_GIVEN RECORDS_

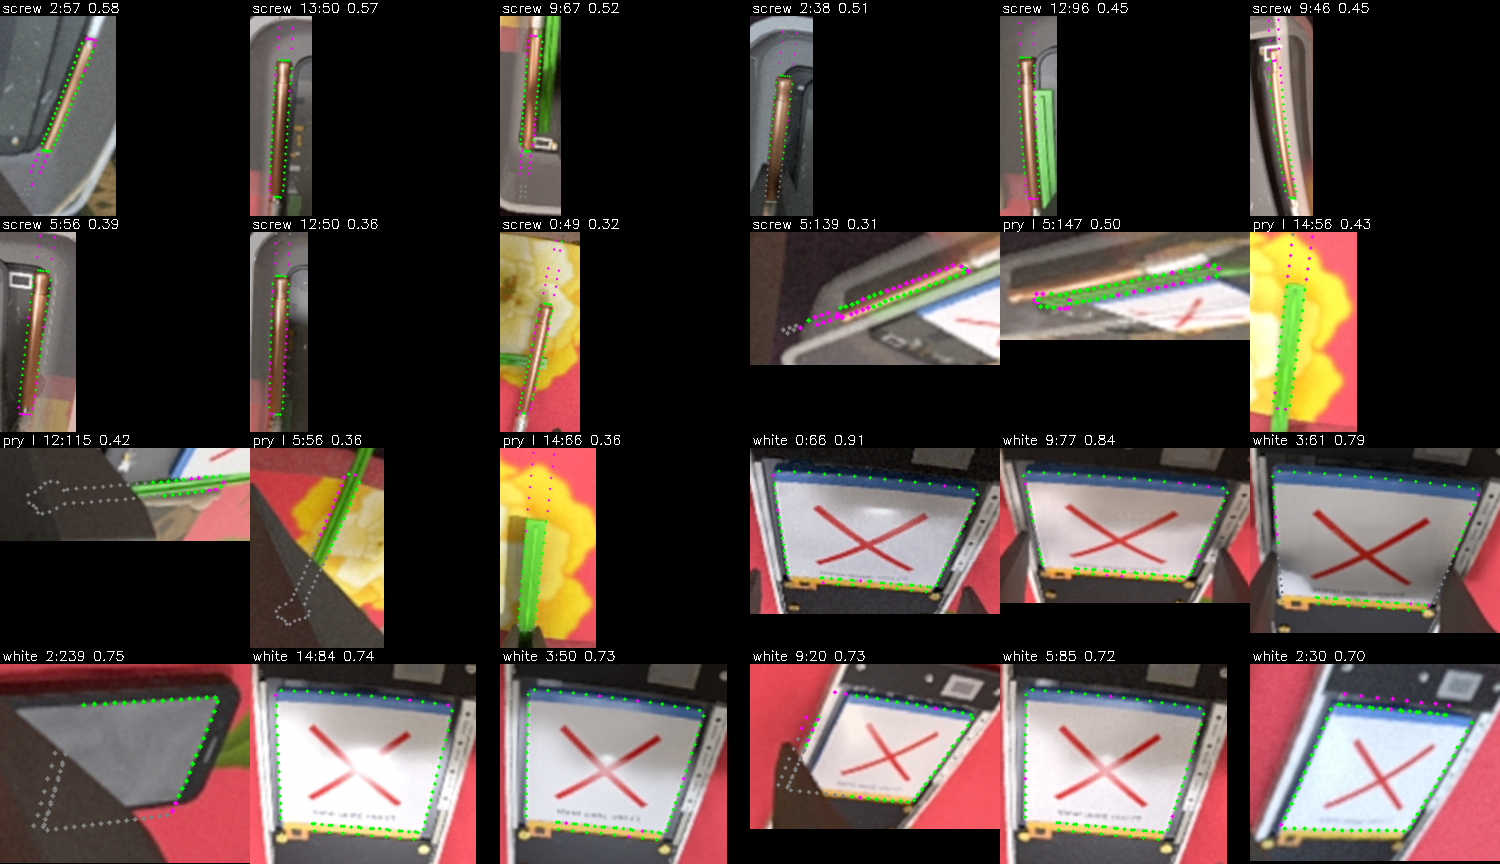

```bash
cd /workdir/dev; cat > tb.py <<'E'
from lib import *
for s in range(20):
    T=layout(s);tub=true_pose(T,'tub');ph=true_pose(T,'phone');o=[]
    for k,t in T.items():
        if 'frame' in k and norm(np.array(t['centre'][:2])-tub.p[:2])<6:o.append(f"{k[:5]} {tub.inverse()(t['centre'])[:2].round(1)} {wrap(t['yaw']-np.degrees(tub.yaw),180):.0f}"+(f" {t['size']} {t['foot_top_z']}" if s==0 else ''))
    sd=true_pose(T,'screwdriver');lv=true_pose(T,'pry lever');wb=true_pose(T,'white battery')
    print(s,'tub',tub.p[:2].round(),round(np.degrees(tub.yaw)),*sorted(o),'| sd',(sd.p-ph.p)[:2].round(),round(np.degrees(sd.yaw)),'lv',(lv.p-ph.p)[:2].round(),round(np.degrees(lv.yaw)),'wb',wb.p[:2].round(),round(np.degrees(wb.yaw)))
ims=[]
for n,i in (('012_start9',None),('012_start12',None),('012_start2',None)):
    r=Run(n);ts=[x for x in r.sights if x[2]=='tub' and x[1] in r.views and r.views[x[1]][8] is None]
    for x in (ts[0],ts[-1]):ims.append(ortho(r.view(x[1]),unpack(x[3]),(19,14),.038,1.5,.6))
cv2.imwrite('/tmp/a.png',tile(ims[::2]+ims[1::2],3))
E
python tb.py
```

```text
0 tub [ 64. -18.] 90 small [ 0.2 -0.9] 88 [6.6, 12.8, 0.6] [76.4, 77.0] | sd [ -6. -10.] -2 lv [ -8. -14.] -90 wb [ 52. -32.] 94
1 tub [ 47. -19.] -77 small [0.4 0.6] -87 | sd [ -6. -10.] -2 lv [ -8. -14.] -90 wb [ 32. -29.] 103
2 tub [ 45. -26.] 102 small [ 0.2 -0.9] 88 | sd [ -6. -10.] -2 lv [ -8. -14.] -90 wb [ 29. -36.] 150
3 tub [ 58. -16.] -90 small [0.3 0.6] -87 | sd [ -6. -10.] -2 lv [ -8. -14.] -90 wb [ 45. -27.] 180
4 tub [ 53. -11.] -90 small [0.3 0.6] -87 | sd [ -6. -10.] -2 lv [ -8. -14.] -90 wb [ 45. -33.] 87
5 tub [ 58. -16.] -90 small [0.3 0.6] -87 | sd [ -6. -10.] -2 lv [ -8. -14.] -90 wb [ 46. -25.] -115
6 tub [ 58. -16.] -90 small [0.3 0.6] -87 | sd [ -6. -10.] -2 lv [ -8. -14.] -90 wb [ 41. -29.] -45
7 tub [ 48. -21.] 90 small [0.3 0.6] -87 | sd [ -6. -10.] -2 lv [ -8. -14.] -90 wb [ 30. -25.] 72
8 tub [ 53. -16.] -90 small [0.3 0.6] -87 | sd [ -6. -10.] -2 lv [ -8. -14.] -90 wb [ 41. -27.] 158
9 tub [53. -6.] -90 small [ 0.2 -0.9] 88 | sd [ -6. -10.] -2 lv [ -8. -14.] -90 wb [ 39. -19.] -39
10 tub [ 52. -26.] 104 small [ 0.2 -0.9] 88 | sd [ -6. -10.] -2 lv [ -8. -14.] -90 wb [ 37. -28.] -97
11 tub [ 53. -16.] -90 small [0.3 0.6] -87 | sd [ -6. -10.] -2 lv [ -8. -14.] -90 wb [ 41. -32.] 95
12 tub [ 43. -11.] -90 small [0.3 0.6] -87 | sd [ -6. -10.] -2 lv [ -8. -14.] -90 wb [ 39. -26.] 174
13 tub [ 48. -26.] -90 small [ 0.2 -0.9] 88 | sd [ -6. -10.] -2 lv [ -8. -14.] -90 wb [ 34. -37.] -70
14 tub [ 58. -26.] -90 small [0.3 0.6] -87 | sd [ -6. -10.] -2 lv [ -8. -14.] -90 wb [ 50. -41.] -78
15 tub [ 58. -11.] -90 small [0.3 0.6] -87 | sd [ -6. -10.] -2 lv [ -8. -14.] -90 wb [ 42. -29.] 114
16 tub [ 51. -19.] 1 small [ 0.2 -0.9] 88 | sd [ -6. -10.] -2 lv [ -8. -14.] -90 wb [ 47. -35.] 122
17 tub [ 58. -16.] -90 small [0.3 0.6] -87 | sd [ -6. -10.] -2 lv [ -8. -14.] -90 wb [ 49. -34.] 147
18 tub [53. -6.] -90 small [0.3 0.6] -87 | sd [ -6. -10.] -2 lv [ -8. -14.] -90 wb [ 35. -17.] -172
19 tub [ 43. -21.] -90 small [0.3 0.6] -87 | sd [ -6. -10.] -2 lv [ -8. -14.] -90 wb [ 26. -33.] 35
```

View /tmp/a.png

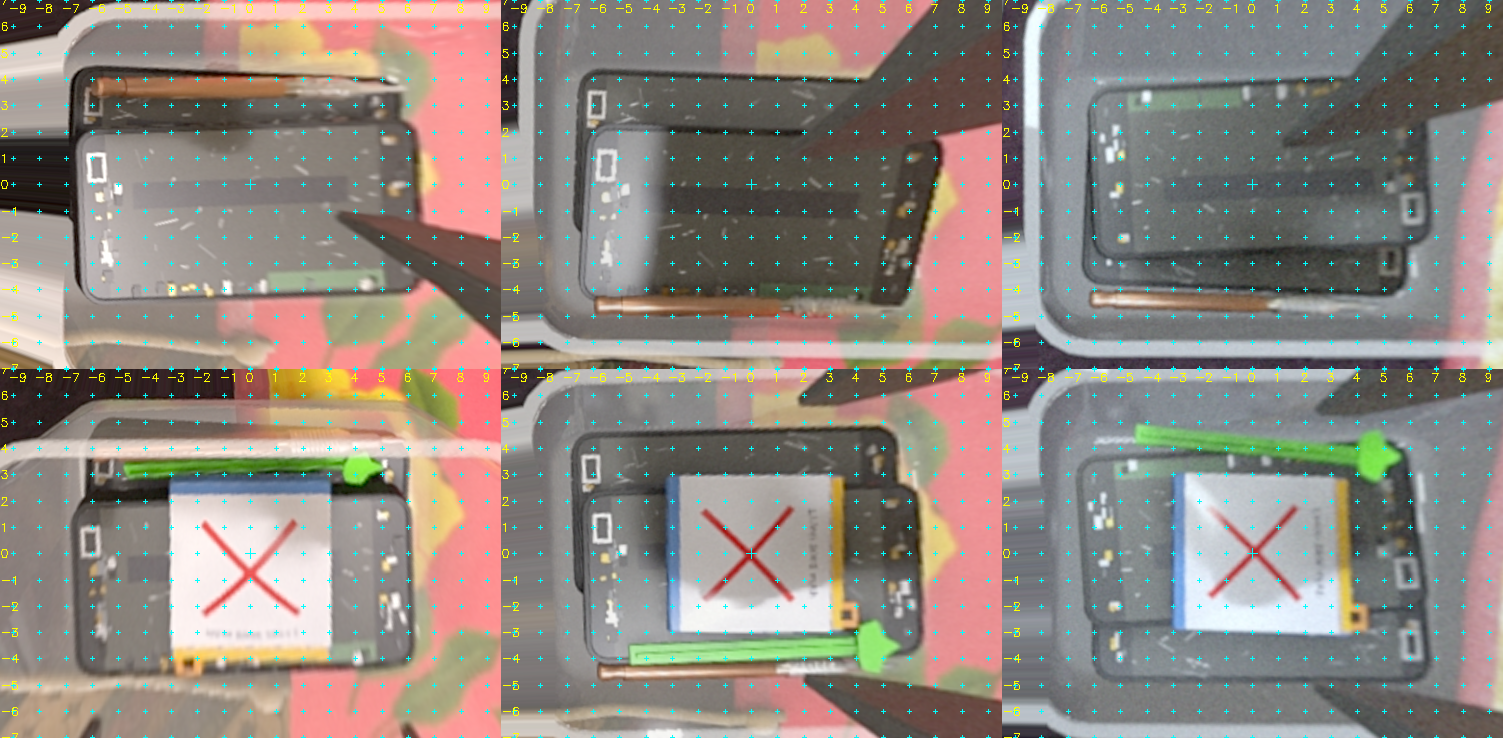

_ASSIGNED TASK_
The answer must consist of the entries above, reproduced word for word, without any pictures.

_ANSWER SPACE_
```bash
cd /workdir/dev; cat > tb.py <<'E'
from lib import *
for s in range(20):
    T=layout(s);tub=true_pose(T,'tub');ph=true_pose(T,'phone');o=[]
    for k,t in T.items():
        if 'frame' in k and norm(np.array(t['centre'][:2])-tub.p[:2])<6:o.append(f"{k[:5]} {tub.inverse()(t['centre'])[:2].round(1)} {wrap(t['yaw']-np.degrees(tub.yaw),180):.0f}"+(f" {t['size']} {t['foot_top_z']}" if s==0 else ''))
    sd=true_pose(T,'screwdriver');lv=true_pose(T,'pry lever');wb=true_pose(T,'white battery')
    print(s,'tub',tub.p[:2].round(),round(np.degrees(tub.yaw)),*sorted(o),'| sd',(sd.p-ph.p)[:2].round(),round(np.degrees(sd.yaw)),'lv',(lv.p-ph.p)[:2].round(),round(np.degrees(lv.yaw)),'wb',wb.p[:2].round(),round(np.degrees(wb.yaw)))
ims=[]
for n,i in (('012_start9',None),('012_start12',None),('012_start2',None)):
    r=Run(n);ts=[x for x in r.sights if x[2]=='tub' and x[1] in r.views and r.views[x[1]][8] is None]
    for x in (ts[0],ts[-1]):ims.append(ortho(r.view(x[1]),unpack(x[3]),(19,14),.038,1.5,.6))
cv2.imwrite('/tmp/a.png',tile(ims[::2]+ims[1::2],3))
E
python tb.py
```

```text
0 tub [ 64. -18.] 90 small [ 0.2 -0.9] 88 [6.6, 12.8, 0.6] [76.4, 77.0] | sd [ -6. -10.] -2 lv [ -8. -14.] -90 wb [ 52. -32.] 94
1 tub [ 47. -19.] -77 small [0.4 0.6] -87 | sd [ -6. -10.] -2 lv [ -8. -14.] -90 wb [ 32. -29.] 103
2 tub [ 45. -26.] 102 small [ 0.2 -0.9] 88 | sd [ -6. -10.] -2 lv [ -8. -14.] -90 wb [ 29. -36.] 150
3 tub [ 58. -16.] -90 small [0.3 0.6] -87 | sd [ -6. -10.] -2 lv [ -8. -14.] -90 wb [ 45. -27.] 180
4 tub [ 53. -11.] -90 small [0.3 0.6] -87 | sd [ -6. -10.] -2 lv [ -8. -14.] -90 wb [ 45. -33.] 87
5 tub [ 58. -16.] -90 small [0.3 0.6] -87 | sd [ -6. -10.] -2 lv [ -8. -14.] -90 wb [ 46. -25.] -115
6 tub [ 58. -16.] -90 small [0.3 0.6] -87 | sd [ -6. -10.] -2 lv [ -8. -14.] -90 wb [ 41. -29.] -45
7 tub [ 48. -21.] 90 small [0.3 0.6] -87 | sd [ -6. -10.] -2 lv [ -8. -14.] -90 wb [ 30. -25.] 72
8 tub [ 53. -16.] -90 small [0.3 0.6] -87 | sd [ -6. -10.] -2 lv [ -8. -14.] -90 wb [ 41. -27.] 158
9 tub [53. -6.] -90 small [ 0.2 -0.9] 88 | sd [ -6. -10.] -2 lv [ -8. -14.] -90 wb [ 39. -19.] -39
10 tub [ 52. -26.] 104 small [ 0.2 -0.9] 88 | sd [ -6. -10.] -2 lv [ -8. -14.] -90 wb [ 37. -28.] -97
11 tub [ 53. -16.] -90 small [0.3 0.6] -87 | sd [ -6. -10.] -2 lv [ -8. -14.] -90 wb [ 41. -32.] 95
12 tub [ 43. -11.] -90 small [0.3 0.6] -87 | sd [ -6. -10.] -2 lv [ -8. -14.] -90 wb [ 39. -26.] 174
13 tub [ 48. -26.] -90 small [ 0.2 -0.9] 88 | sd [ -6. -10.] -2 lv [ -8. -14.] -90 wb [ 34. -37.] -70
14 tub [ 58. -26.] -90 small [0.3 0.6] -87 | sd [ -6. -10.] -2 lv [ -8. -14.] -90 wb [ 50. -41.] -78
15 tub [ 58. -11.] -90 small [0.3 0.6] -87 | sd [ -6. -10.] -2 lv [ -8. -14.] -90 wb [ 42. -29.] 114
16 tub [ 51. -19.] 1 small [ 0.2 -0.9] 88 | sd [ -6. -10.] -2 lv [ -8. -14.] -90 wb [ 47. -35.] 122
17 tub [ 58. -16.] -90 small [0.3 0.6] -87 | sd [ -6. -10.] -2 lv [ -8. -14.] -90 wb [ 49. -34.] 147
18 tub [53. -6.] -90 small [0.3 0.6] -87 | sd [ -6. -10.] -2 lv [ -8. -14.] -90 wb [ 35. -17.] -172
19 tub [ 43. -21.] -90 small [0.3 0.6] -87 | sd [ -6. -10.] -2 lv [ -8. -14.] -90 wb [ 26. -33.] 35
```

View /tmp/a.png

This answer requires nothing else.